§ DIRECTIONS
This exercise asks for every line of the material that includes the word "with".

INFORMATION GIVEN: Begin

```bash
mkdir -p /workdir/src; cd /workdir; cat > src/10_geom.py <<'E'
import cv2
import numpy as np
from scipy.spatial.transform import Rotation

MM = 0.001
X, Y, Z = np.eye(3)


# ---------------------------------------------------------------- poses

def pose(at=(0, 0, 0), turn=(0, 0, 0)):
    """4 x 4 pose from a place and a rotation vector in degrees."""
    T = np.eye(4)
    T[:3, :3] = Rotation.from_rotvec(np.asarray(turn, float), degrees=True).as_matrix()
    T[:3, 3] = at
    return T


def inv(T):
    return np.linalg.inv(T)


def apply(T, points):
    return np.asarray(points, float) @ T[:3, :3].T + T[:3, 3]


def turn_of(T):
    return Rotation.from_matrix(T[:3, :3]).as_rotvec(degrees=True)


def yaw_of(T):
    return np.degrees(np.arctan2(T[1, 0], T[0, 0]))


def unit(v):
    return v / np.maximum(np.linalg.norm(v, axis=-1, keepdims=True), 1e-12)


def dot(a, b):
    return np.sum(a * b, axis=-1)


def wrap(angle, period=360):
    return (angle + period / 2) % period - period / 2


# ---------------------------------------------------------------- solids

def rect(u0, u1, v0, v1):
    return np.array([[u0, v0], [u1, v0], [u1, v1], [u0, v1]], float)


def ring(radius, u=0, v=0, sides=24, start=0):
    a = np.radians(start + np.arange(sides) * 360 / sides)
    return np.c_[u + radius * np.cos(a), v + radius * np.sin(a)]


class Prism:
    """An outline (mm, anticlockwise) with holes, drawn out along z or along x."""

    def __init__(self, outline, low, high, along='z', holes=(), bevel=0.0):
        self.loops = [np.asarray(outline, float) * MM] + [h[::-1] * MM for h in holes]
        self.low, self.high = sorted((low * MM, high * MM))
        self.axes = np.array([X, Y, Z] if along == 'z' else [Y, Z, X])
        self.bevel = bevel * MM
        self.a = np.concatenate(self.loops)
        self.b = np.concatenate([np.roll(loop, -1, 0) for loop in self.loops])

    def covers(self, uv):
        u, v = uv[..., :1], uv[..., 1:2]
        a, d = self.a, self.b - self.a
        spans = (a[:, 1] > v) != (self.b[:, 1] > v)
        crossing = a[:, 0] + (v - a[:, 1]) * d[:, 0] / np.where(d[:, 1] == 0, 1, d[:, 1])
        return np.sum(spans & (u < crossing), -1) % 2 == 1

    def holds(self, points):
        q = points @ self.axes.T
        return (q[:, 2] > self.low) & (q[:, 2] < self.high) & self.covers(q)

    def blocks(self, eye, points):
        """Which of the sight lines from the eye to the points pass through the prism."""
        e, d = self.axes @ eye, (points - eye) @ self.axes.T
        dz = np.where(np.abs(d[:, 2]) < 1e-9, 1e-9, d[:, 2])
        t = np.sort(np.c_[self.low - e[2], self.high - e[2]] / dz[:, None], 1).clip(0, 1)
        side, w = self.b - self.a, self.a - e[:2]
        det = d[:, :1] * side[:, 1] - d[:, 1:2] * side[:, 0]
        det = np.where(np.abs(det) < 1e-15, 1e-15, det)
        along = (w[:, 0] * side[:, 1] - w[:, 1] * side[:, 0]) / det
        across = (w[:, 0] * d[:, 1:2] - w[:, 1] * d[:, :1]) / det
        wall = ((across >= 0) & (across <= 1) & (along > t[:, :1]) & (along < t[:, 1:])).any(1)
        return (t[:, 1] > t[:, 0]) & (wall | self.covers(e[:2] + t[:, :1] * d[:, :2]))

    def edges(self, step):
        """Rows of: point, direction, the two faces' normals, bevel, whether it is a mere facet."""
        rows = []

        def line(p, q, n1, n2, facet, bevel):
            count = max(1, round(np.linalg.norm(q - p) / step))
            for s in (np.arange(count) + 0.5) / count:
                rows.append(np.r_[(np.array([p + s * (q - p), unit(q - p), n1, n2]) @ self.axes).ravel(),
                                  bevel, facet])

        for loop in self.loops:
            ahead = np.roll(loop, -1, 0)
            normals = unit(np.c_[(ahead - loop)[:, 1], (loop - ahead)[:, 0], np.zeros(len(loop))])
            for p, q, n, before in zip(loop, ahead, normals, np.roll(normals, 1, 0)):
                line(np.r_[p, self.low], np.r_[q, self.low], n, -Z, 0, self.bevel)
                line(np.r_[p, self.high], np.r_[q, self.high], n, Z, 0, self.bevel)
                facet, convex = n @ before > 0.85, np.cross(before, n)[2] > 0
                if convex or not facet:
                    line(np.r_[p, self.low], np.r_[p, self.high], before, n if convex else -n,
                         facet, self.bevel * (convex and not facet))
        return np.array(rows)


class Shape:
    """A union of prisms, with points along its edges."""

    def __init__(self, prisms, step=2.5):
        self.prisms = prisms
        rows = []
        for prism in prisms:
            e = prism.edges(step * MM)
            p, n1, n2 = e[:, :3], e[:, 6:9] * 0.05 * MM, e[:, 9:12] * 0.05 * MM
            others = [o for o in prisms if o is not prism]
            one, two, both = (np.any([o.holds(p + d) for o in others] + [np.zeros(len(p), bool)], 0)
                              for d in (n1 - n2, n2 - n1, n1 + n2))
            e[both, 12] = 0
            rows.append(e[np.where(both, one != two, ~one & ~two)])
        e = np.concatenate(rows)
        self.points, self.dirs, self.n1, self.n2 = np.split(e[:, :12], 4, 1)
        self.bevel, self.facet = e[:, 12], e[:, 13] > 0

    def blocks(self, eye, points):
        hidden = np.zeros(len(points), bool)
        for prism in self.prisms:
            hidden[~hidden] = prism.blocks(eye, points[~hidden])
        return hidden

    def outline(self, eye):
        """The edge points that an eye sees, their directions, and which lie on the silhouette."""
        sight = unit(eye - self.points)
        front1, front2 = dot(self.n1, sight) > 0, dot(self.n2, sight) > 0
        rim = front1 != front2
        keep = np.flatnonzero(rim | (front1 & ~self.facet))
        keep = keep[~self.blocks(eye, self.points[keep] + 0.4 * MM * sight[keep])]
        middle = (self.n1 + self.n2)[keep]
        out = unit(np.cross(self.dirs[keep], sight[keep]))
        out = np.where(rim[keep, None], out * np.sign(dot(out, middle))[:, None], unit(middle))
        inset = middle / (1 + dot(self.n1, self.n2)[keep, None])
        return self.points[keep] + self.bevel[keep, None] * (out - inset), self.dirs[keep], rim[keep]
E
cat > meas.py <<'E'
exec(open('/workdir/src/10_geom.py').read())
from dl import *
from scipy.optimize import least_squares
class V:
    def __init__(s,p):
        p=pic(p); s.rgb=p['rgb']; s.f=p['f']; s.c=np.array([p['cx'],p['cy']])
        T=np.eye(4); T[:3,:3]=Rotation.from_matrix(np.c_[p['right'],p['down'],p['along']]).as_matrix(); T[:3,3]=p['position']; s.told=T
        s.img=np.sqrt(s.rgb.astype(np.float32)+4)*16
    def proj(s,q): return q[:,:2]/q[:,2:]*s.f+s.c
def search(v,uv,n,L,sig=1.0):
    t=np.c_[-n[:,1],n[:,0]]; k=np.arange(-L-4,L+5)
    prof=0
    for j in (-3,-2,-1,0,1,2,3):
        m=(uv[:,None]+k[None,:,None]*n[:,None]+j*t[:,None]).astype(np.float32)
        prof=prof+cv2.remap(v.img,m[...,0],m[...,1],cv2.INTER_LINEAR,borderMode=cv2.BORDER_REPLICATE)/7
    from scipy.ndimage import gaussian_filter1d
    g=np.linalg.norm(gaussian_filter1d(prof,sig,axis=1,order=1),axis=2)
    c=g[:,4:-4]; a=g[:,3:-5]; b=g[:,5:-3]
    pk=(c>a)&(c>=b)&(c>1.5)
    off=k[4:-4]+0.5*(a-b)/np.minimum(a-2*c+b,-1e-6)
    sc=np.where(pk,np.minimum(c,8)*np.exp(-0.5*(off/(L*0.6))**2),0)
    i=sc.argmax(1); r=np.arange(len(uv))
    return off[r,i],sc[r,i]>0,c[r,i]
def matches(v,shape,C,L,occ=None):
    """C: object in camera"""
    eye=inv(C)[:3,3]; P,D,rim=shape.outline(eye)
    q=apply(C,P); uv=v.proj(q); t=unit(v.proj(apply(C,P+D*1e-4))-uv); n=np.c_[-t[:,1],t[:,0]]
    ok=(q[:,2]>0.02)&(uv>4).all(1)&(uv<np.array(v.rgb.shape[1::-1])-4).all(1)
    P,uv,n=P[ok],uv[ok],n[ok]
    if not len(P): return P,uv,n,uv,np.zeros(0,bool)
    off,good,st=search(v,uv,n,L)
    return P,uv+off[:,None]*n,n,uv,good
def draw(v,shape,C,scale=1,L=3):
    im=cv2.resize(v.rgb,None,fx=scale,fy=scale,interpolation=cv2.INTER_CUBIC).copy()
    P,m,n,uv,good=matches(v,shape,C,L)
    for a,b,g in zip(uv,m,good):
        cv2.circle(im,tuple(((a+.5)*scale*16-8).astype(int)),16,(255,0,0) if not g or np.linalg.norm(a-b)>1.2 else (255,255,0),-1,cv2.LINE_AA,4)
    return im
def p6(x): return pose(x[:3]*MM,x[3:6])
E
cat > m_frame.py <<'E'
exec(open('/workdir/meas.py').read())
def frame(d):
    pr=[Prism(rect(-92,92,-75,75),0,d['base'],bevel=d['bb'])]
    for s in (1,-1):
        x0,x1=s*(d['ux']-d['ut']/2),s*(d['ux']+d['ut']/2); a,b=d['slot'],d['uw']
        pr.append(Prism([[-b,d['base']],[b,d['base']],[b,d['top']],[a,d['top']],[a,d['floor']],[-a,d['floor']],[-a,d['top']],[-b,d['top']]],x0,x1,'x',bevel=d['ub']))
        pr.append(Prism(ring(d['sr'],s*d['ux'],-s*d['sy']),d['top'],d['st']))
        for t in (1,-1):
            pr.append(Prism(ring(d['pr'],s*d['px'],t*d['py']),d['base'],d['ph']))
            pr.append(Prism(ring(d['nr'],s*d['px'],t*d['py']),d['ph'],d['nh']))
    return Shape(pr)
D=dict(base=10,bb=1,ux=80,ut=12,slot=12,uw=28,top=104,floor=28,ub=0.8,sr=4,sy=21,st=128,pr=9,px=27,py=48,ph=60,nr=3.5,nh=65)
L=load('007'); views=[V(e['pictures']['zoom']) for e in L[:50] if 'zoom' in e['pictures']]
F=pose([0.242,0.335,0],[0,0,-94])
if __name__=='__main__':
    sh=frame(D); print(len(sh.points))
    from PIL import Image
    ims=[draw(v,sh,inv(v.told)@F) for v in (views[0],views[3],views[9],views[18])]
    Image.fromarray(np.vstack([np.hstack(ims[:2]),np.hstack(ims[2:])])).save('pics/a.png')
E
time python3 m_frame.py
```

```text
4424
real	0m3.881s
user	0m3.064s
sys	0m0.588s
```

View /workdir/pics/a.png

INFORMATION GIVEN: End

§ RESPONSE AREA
    """An outline (mm, anticlockwise) with holes, drawn out along z or along x."""
    """A union of prisms, with points along its edges."""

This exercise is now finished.